Il ne tenait pas tant à la bagnole qu'aux ravissants accessoires. L'auto repartit. Manuel devant, Ramos derrière, serrant sur son ventre un paquet de grenades. Et soudain, Manuel s'aperçut que cette voiture lui était devenue indifférente. Il n'y avait plus de voiture ; il y avait cette nuit chargée d'un espoir trouble et sans limites, cette nuit où chaque homme avait quelque chose à faire sur la terre. Ramos entendait un tambour éloigné comme le battement de son cœur.

Toutes les cinq minutes, ils étaient arrêtés par le contrôle.

Les miliciens, dont beaucoup ne savaient pas lire, tapaient sur l'épaule des occupants de la voiture dès qu'ils reconnaissaient Ramos, et à peine avaient-ils entendu celui-ci gueuler : « Ne fumez pas ! » que, voyant la voiture chargée de paquets, ils commençaient à trépigner de joie : la dynamite était la vieille arme romanesque des Asturies.

L'auto repartait.

A l'Alcala, Manuel se lança. A sa droite, un camion de la F.A.I., plein d'ouvriers armés, vira tout à coup à gauche. Toutes les voitures, cette nuit, allaient à quatre-vingts à l'heure. Manuel essaya d'éviter le camion, sentit la légère bagnole qui l'enlevait du sol et pensa : « Fini. »

Il se retrouva allongé sur le ventre parmi les paquets de dynamite qui roulaient comme des marrons, — sur le trottoir, heureusement. Sous son visage, son sang brillait, éclairé par le bec électrique ; il ne souffrait guère, saignait du nez, et entendait Ramos gueuler : « Ne fumez pas, camarades ! » Il gueula de même, se retourna enfin et vit son ami, jambes en équerre, mèches frisées à travers la figure, ses grenades à la main farouchement serrées sur son ventre, entouré de porteurs de fusils qui s'agitaient autour des paquets sans oser les toucher. Au milieu, un mégot de Ramos (qui avait profité de ce qu'il était seul à l'arrière pour allumer une cigarette de plus) se fumait tout seul. Manuel l'éteignit du pied. Ramos commença à faire empiler les paquets le long du mur. Pour la bagnole-à-skis, il valait mieux ne plus en parler.

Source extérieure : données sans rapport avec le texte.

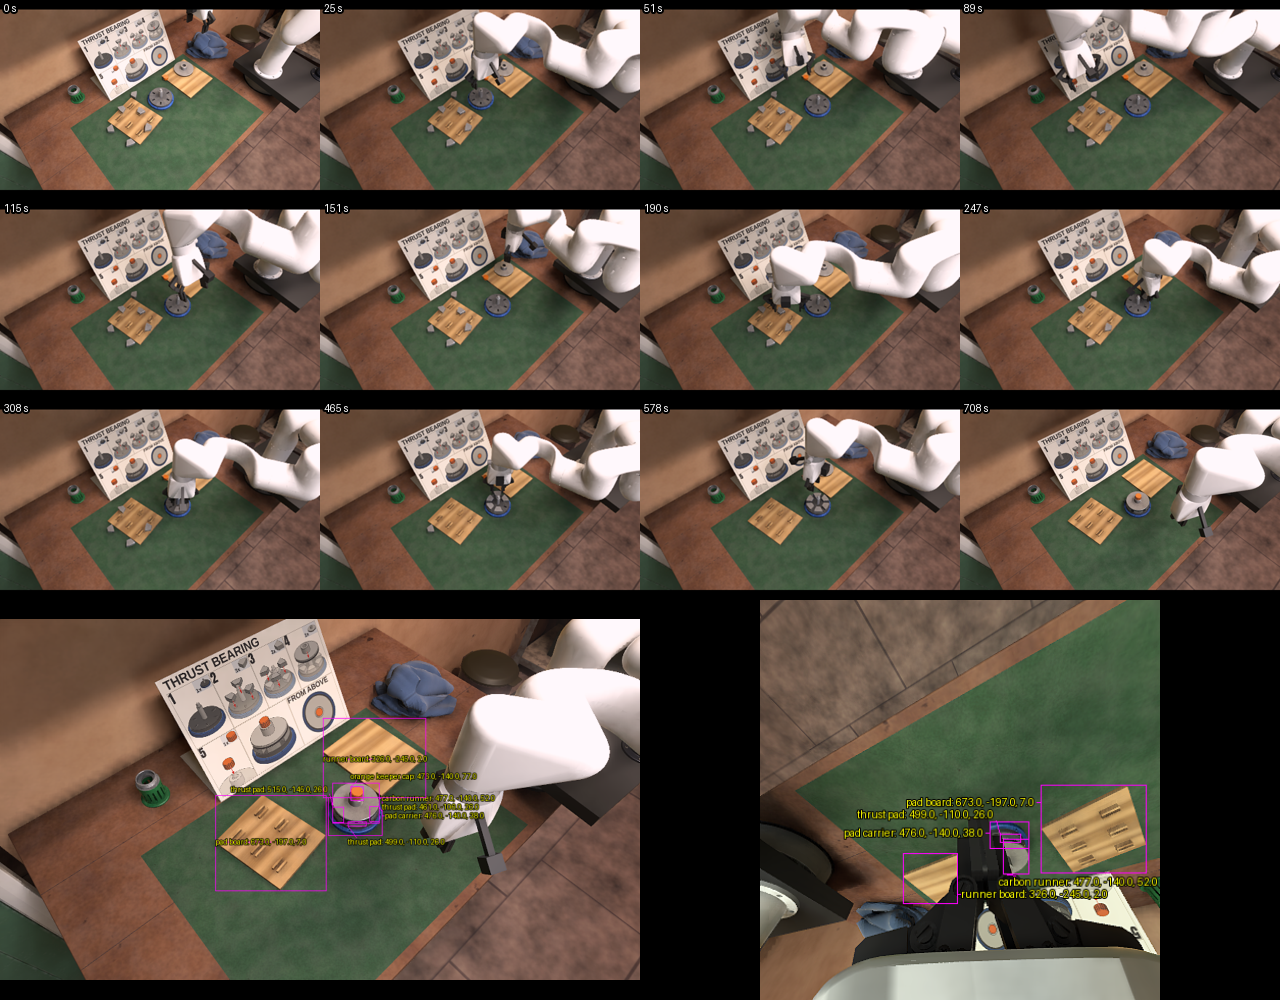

Un haut-parleur criait : Les troupes mutinées marchent sur le centre de Barcelone. Le Gouvernement est maître de la situation.

Manuel aidait à empiler les paquets. Ramos, toujours si actif, ne bougeait pas.

— Qu'est-ce que tu attends pour donner un coup de main ?

Allô ! Les troupes mutinées marchent sur le centre de Barcelone.

— Je ne peux pas bouger le bras : la crispation a été trop forte. Ça va revenir. Arrêtons la première voiture disponible, et repartons.